In a February 4 report, Bank of America Merrill Lynch gave Emaar a buy rating and a target price of AED5.3, while HSBC’s February 7 report gave the developer a target price of AED6 and an overweight rating.
“We continue to be surprised by the strength in the Dubai property market, on the residential, hotel, and retail side,” HSBC wrote. “Supply additions are still a concern but not as much as in the past.”
Traders say these reports have helped buoy sentiment for Emaar, with property prices also bottoming out and even increasing in some districts after declines of about 60 percent from their 2008 peaks.
Investors also seem to have shrugged off the Emaar’s 28 percent drop in fourth-quarter profit.
Emirates NBD, Dubai’s top bank by market value, rises 1.6 percent, while builder Arabtec adds 2 percent.
Shuaa Capital falls 1.6 percent after it reported a narrowing fourth-quarter loss.
Dubai’s index climbs 2.2 percent to 1,900 points – its highest finish since November 30, 2009 – to be up 17.1 percent this year.
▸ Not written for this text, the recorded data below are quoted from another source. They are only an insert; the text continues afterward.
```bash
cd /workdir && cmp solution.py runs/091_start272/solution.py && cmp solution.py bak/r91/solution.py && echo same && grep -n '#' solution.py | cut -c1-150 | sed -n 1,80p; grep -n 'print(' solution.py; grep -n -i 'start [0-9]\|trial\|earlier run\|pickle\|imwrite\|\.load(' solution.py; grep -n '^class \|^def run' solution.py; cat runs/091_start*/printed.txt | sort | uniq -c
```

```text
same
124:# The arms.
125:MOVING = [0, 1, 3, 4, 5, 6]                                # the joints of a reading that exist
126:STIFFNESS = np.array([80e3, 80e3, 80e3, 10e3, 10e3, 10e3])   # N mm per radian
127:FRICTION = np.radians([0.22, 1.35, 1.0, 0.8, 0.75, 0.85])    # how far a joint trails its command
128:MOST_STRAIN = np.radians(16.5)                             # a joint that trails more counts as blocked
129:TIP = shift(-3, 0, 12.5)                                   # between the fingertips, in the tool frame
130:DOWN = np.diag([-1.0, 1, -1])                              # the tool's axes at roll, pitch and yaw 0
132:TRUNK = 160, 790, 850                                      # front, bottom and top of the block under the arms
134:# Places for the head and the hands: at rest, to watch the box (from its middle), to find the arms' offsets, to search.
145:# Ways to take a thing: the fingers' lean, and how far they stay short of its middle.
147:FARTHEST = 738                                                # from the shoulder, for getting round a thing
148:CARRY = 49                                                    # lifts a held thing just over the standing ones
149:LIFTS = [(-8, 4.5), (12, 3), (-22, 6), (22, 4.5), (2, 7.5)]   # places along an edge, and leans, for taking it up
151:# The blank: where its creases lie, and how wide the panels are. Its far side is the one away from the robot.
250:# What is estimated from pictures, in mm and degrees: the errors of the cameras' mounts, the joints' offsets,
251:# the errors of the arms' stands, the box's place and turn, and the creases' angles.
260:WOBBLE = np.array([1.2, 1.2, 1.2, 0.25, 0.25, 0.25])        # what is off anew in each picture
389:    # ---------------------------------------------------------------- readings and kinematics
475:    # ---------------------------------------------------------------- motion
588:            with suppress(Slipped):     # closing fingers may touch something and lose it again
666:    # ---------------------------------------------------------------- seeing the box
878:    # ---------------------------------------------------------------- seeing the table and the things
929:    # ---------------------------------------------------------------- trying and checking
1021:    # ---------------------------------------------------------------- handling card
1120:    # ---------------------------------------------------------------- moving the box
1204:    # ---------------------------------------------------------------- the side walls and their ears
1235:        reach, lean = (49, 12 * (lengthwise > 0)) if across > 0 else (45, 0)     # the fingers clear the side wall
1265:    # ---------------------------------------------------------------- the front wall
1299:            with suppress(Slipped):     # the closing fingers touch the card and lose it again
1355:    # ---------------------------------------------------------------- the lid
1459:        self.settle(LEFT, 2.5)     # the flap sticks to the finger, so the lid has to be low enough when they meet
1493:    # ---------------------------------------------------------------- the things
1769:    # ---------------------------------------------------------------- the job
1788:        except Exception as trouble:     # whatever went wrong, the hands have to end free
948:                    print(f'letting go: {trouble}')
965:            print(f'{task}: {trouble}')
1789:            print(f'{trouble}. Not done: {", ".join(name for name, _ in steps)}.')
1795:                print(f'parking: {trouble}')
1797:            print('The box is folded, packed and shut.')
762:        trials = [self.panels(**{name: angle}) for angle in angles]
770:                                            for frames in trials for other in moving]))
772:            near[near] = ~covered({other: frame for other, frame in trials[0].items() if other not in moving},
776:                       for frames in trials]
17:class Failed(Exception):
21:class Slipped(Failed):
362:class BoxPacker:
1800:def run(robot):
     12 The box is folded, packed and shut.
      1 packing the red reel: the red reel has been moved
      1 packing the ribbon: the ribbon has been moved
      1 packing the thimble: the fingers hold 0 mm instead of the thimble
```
The benchmark now has a relative strength index reading of 75.2, with a value above 70 typically indicating it is overbought.
In Abu Dhabi, the measure falls 0.5 percent to 2,894 points, easing from Thursday’s 34-month high.
More than 386m shares change hands, the highest total in at least two years, although nearly half of this trading is in RAK Properties, which surges 7.8 percent to AED0.55.
RAK Properties is not among Abu Dhabi’s 30 largest companies by market value and tends to be a target for retail investors, who try to make a profit on small price movements.
Traders book gains in financial stocks, with First Gulf Bank down 0.8 percent from Thursday’s four-year high and Abu Dhabi Commercial Bank dropping 1.9 percent.
In Kuwait, late buying helps the main price index end 0.07 percent higher at 6,293 points.
The measure rose 2.1 percent in 2012, but is up 6 percent already this year.
Yet this early-year surge is unlikely to be maintained, says Naser al-Nafisi, general manager for Al Joman Center for Economic Consultancy in Kuwait, forecasting the benchmark will end 2013 around 10 percent higher.
“It will be volatile,” he says.
Only about 20 of around 150 Kuwaiti companies have announced their full-year figures, Nafisi estimates, with Kuwaiti firms not required to report until March 31. The late earnings season is aiding market speculation as traders bet on likely results, he adds.
Oman and Qatar both make minor gains to end at 5,862 and 8,770 points respectively.